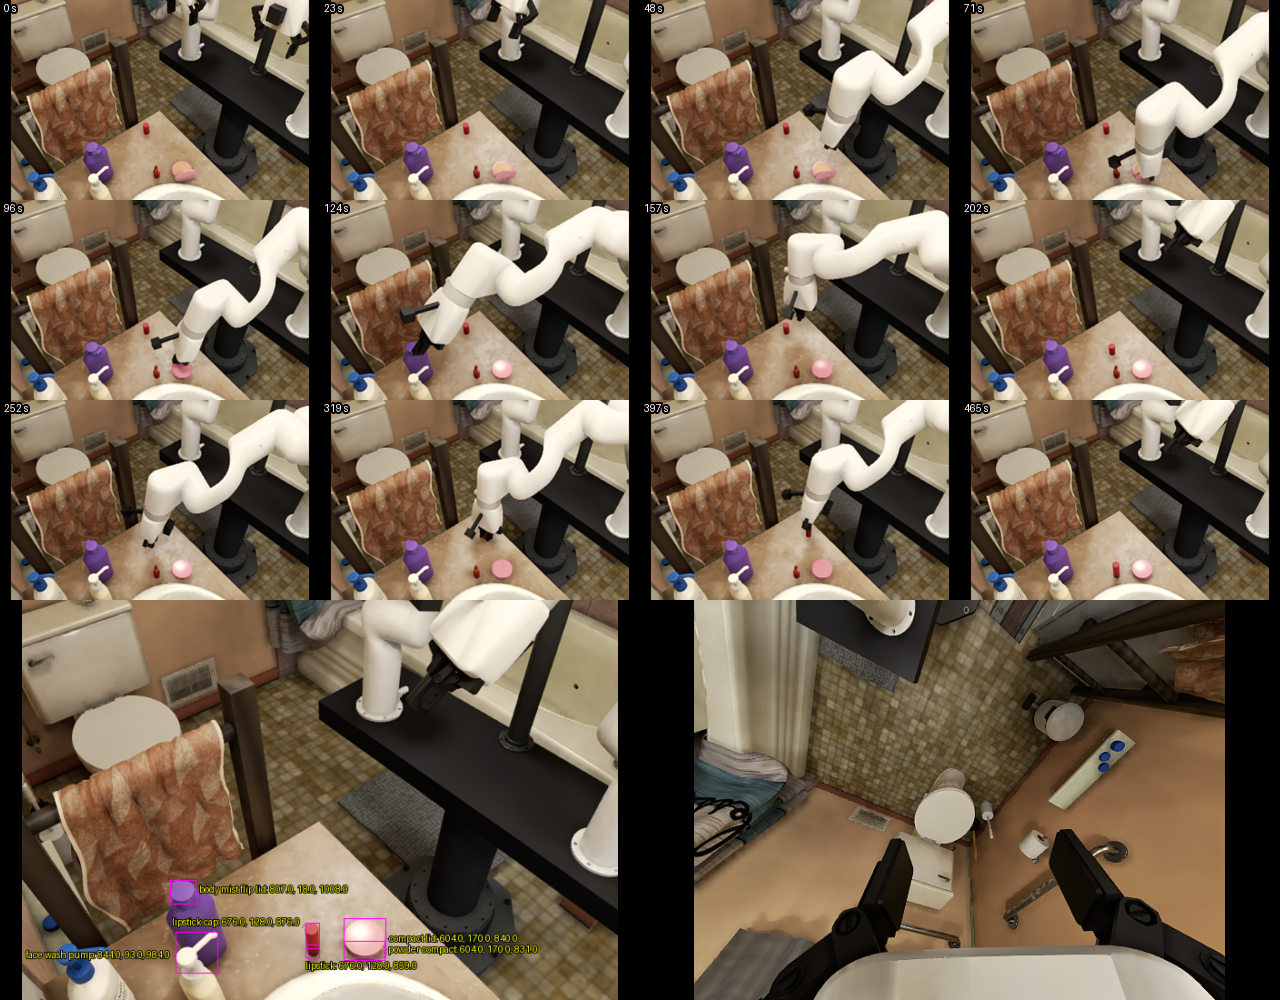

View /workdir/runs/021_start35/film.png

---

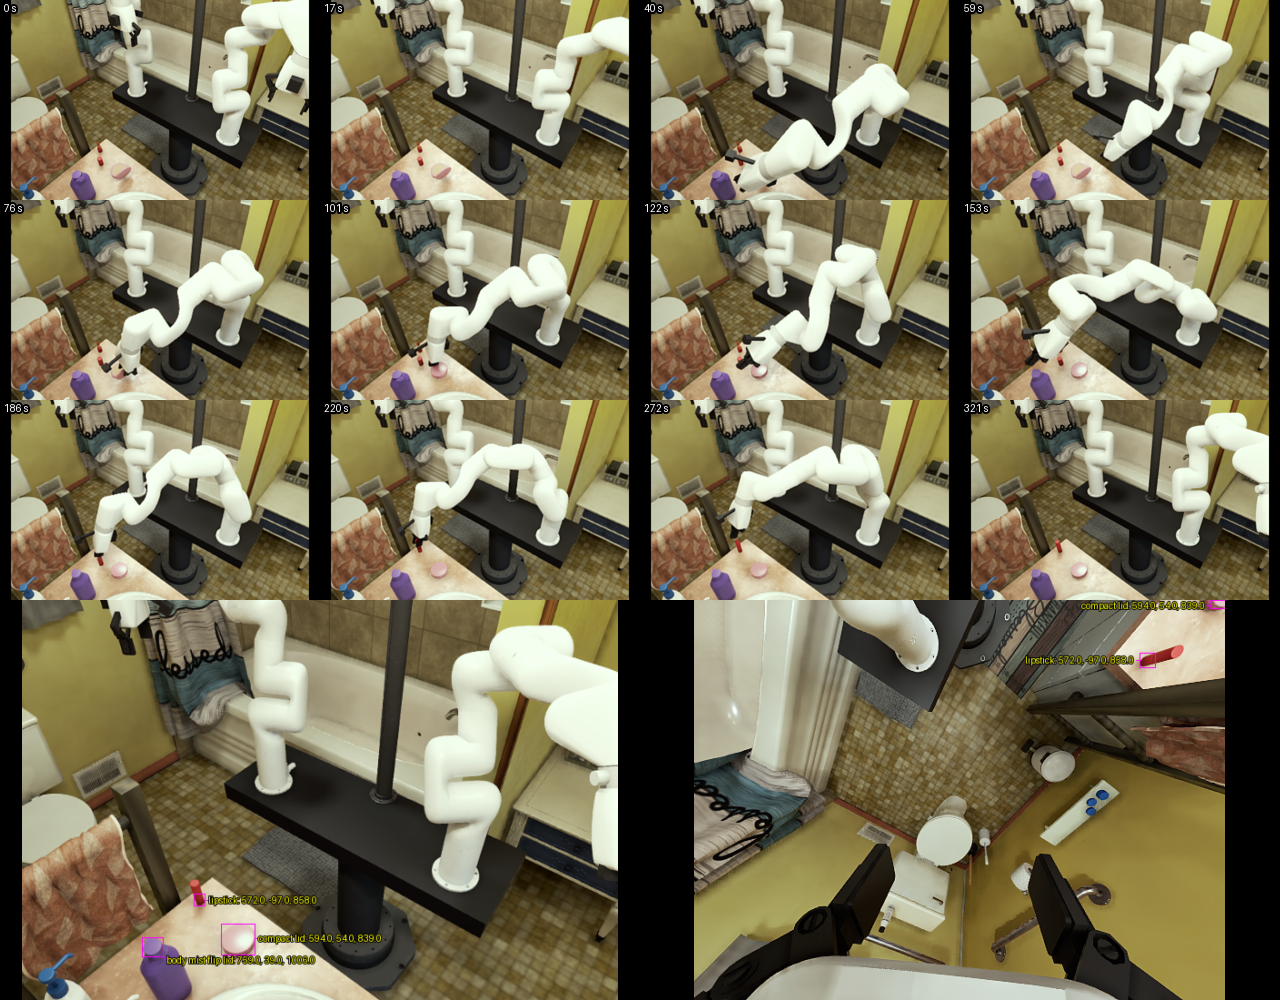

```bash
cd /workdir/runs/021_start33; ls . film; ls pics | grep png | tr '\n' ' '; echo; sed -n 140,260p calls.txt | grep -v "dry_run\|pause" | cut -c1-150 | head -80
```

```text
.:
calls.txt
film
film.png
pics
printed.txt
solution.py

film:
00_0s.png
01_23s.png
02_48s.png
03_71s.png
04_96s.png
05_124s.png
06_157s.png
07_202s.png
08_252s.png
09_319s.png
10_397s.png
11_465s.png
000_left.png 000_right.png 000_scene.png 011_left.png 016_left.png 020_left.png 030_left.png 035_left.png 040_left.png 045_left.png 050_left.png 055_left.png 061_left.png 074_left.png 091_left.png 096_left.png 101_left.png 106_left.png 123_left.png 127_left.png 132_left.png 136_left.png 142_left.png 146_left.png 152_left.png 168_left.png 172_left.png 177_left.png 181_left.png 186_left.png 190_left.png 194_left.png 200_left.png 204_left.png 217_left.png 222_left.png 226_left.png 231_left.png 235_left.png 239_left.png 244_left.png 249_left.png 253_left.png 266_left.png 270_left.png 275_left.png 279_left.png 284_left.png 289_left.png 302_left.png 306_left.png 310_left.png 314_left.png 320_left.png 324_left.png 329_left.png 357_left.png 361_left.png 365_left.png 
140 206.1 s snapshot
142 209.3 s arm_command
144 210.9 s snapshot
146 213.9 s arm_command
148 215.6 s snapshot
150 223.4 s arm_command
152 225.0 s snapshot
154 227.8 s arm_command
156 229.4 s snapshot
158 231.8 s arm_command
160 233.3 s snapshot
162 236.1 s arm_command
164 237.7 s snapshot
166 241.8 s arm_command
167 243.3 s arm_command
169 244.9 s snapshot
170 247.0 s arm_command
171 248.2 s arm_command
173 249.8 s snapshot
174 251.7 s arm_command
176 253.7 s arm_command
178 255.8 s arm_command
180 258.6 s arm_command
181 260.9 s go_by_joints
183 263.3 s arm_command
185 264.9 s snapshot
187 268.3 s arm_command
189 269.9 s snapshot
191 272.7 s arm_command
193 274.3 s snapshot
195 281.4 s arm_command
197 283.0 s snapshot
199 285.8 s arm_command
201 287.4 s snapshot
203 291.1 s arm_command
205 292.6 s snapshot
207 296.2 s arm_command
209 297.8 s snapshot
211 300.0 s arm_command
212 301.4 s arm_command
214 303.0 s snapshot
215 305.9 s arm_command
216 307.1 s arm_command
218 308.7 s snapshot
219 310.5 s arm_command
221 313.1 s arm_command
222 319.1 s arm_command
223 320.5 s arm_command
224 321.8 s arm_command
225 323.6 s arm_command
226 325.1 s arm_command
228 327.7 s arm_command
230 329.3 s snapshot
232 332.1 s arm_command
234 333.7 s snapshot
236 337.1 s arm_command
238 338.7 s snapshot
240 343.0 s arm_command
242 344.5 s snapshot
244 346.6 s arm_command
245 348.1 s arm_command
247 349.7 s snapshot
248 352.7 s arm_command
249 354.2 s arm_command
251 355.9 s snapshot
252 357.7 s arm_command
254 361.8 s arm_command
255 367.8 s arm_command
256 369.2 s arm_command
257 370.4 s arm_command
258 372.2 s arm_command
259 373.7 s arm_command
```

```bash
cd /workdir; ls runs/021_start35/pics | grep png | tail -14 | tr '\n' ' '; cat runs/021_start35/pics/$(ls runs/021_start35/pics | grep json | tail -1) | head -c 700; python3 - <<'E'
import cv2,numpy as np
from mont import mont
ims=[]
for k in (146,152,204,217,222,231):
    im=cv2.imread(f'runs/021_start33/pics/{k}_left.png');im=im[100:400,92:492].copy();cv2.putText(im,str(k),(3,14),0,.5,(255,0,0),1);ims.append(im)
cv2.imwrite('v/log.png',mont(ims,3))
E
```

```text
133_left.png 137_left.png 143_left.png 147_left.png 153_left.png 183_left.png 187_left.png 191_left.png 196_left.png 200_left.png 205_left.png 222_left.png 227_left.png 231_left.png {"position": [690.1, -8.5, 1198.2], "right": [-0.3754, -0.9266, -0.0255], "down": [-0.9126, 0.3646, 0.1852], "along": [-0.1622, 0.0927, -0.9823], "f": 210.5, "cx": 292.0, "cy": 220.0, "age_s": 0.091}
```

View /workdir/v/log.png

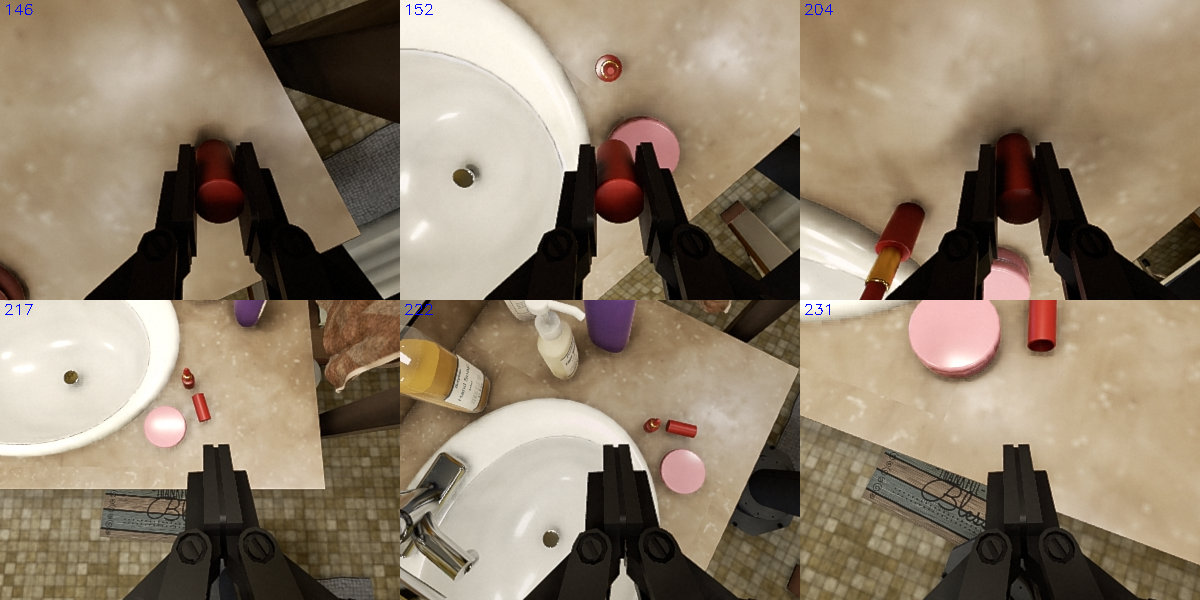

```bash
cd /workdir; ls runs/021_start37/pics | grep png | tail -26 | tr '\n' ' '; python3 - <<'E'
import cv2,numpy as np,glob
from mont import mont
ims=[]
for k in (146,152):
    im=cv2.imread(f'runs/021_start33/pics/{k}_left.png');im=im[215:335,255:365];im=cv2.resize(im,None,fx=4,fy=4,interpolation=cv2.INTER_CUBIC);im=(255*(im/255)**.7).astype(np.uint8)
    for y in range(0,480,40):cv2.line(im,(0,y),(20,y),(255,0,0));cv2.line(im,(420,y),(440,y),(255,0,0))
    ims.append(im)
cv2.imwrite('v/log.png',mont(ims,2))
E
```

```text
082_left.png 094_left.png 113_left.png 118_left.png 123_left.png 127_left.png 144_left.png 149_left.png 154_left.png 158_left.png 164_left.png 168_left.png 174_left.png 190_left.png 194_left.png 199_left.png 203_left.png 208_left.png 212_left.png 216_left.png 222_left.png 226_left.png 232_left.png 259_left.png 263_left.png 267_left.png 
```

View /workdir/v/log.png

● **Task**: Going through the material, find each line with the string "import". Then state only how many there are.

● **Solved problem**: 4